Hi! I think you're misunderstanding what that TorBrowser option actually does -- it's not something that could coherently be added to Firefox.
That "content alignment" config option isn't a standalone feature -- it a *piece of a broader anti-fingerprinting feature* that's specific to TorBrowser, which they call "letterboxing". Basically, TorBrowser constrains the web content rendering area to be some "standard" size that's typically **smaller than your browser window**. This necessarily means you end up with some unused dead-space in your browser window, and so TorBrowser gives you this Content Alignment option to let you decide whether you want all that dead space at the end vs. evenly-spaced.
There's a blurb in the settings in TorBrowser to explain it a bit, which I think was just-off-the-top-of-the-scrolled-area in your screenshot -- that explanation says:
> Content alignment > Tor Browser's Letterboxing feature restricts websites to display at specific sizes, making it harder to single out users on the basis of their window or screen size. Learn more > Choose where you want to align the website’s content.

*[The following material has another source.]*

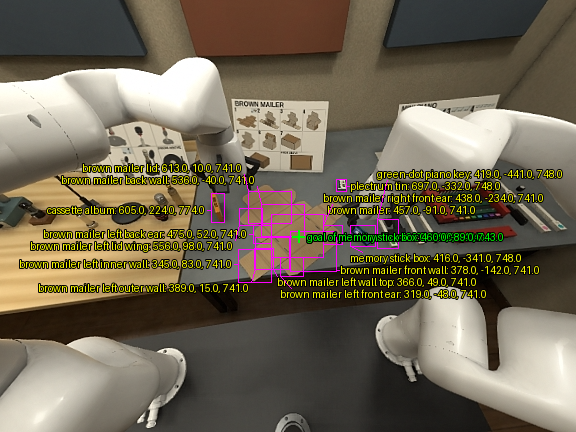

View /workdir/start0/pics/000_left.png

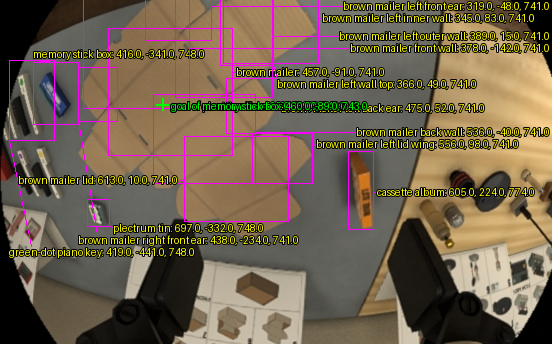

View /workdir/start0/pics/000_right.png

Firefox doesn't do this letterboxing thing, because we aim for a different place on the usability-vs.-fingerprintability spectrum. So Firefox doesn't have any such dead-space for content to be aligned into.
To illustrate Tor's feature a bit, here's how an extremely-plain website looks in TorBrowser with "content alignment: top" vs. "content-alignment: middle".
Top:
Middle (notice that now there's a strip of purple dead-space between the URL bar and the white web-content-rendering-area)
The purplish/bluish area around the side here is the "dead space" that I'm talking about, which TorBrowser is taking away from the web content rendering area (and then letting you choose whether to put the web content area top vs. center aligned in that dead space).
In Firefox, there's no such dead space; we just fill the browser window, and there's nothing to align.